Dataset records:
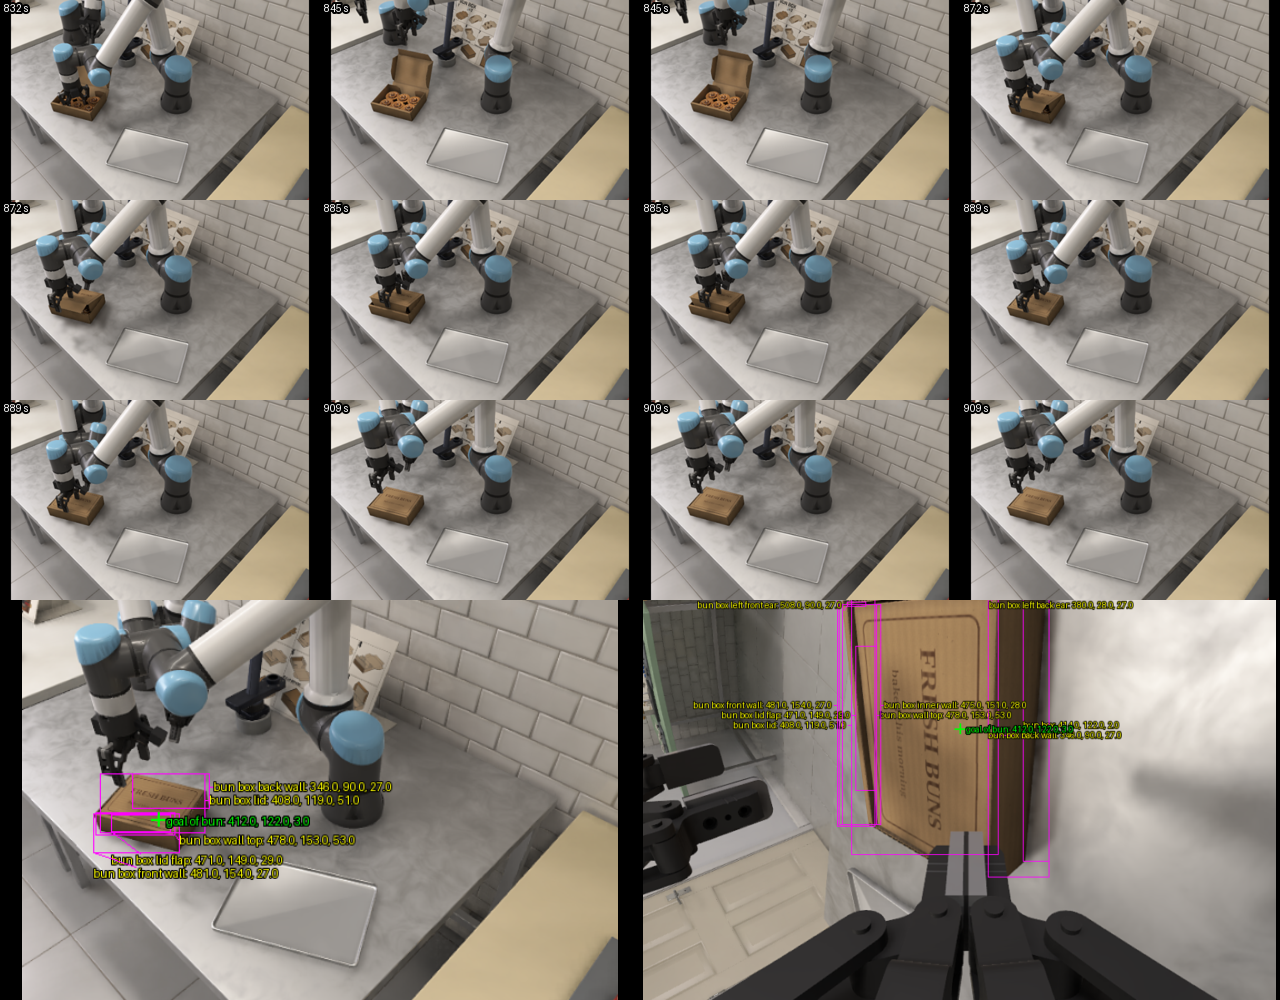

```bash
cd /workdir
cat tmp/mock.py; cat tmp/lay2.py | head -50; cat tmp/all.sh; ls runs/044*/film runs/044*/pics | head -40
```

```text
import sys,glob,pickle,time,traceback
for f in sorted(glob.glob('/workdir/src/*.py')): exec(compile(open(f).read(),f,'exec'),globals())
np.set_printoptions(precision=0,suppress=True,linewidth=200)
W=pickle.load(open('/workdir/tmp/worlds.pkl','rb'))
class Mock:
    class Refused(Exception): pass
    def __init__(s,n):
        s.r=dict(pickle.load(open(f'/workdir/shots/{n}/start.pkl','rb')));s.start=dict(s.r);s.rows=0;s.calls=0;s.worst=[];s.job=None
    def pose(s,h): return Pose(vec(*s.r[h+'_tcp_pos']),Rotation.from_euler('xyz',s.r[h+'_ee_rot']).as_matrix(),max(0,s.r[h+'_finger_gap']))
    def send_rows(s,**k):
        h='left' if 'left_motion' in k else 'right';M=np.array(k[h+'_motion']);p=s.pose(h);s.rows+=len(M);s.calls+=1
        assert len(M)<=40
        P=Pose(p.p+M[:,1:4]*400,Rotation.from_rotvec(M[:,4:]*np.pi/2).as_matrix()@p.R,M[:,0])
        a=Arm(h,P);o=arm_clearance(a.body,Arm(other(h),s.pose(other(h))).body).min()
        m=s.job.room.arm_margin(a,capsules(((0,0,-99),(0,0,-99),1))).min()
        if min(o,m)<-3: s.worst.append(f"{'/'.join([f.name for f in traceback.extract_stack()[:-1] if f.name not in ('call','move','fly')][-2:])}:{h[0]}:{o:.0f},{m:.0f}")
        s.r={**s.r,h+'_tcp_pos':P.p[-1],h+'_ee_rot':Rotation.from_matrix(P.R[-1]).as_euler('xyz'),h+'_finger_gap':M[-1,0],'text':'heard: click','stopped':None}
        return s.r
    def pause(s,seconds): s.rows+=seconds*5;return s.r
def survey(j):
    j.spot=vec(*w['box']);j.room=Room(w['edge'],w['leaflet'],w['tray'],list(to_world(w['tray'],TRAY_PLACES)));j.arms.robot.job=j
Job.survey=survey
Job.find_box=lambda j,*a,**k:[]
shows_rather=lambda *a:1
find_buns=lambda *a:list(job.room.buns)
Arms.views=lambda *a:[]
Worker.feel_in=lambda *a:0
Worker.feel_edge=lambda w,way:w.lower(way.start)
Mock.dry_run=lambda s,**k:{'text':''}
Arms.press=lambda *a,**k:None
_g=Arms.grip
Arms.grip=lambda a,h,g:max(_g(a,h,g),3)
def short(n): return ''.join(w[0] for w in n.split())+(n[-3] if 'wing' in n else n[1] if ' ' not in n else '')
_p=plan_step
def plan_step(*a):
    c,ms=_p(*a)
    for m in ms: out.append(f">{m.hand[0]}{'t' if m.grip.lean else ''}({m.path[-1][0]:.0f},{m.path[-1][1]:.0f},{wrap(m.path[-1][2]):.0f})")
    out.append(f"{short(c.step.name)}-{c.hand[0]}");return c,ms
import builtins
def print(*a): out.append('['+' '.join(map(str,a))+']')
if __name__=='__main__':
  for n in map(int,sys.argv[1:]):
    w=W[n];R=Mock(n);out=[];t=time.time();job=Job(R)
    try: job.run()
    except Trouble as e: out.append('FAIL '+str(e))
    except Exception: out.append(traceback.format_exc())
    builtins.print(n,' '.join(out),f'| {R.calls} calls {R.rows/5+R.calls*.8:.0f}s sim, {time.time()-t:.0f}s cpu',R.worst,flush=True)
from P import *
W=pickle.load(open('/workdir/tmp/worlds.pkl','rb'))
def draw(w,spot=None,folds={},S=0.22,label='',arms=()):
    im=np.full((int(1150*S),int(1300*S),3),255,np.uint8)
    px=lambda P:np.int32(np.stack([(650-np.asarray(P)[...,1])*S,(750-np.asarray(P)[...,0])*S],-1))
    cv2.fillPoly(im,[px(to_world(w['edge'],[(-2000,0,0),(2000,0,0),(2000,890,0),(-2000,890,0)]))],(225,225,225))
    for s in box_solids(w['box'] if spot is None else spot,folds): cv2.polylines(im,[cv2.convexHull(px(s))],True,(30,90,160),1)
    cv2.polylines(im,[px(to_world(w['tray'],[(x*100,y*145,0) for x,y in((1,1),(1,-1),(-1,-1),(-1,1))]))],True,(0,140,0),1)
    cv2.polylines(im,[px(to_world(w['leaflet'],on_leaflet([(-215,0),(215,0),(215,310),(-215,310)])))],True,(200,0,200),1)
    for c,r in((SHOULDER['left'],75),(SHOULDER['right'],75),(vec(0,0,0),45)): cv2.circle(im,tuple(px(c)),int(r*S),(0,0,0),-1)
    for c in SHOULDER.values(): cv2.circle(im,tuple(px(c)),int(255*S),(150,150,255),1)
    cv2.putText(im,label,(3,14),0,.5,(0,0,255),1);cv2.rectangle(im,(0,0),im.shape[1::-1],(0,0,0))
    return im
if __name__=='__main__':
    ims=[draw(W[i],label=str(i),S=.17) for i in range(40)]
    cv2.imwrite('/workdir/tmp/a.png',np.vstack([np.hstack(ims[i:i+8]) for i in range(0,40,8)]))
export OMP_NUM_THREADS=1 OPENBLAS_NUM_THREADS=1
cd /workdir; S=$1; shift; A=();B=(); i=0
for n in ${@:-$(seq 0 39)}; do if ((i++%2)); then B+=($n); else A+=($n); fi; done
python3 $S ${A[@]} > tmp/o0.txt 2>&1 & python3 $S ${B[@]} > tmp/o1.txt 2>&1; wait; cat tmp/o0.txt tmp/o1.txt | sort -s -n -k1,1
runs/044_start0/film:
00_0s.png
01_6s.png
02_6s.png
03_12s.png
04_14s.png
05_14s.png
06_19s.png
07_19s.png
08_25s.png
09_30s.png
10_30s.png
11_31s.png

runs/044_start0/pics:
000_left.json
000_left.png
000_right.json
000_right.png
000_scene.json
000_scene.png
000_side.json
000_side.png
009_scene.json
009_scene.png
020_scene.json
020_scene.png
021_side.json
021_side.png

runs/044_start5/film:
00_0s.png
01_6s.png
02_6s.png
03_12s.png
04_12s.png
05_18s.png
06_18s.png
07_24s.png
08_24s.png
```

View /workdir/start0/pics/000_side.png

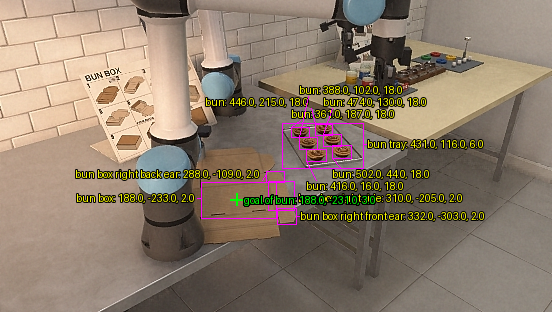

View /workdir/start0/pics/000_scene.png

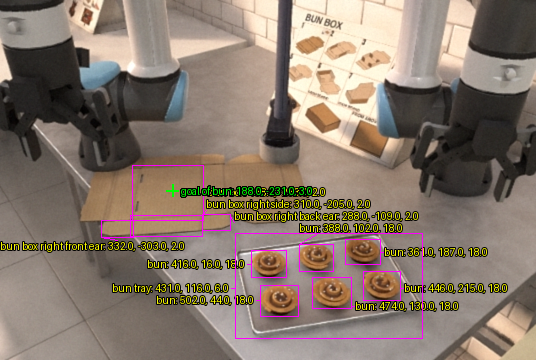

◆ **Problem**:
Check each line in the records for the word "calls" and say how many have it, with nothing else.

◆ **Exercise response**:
3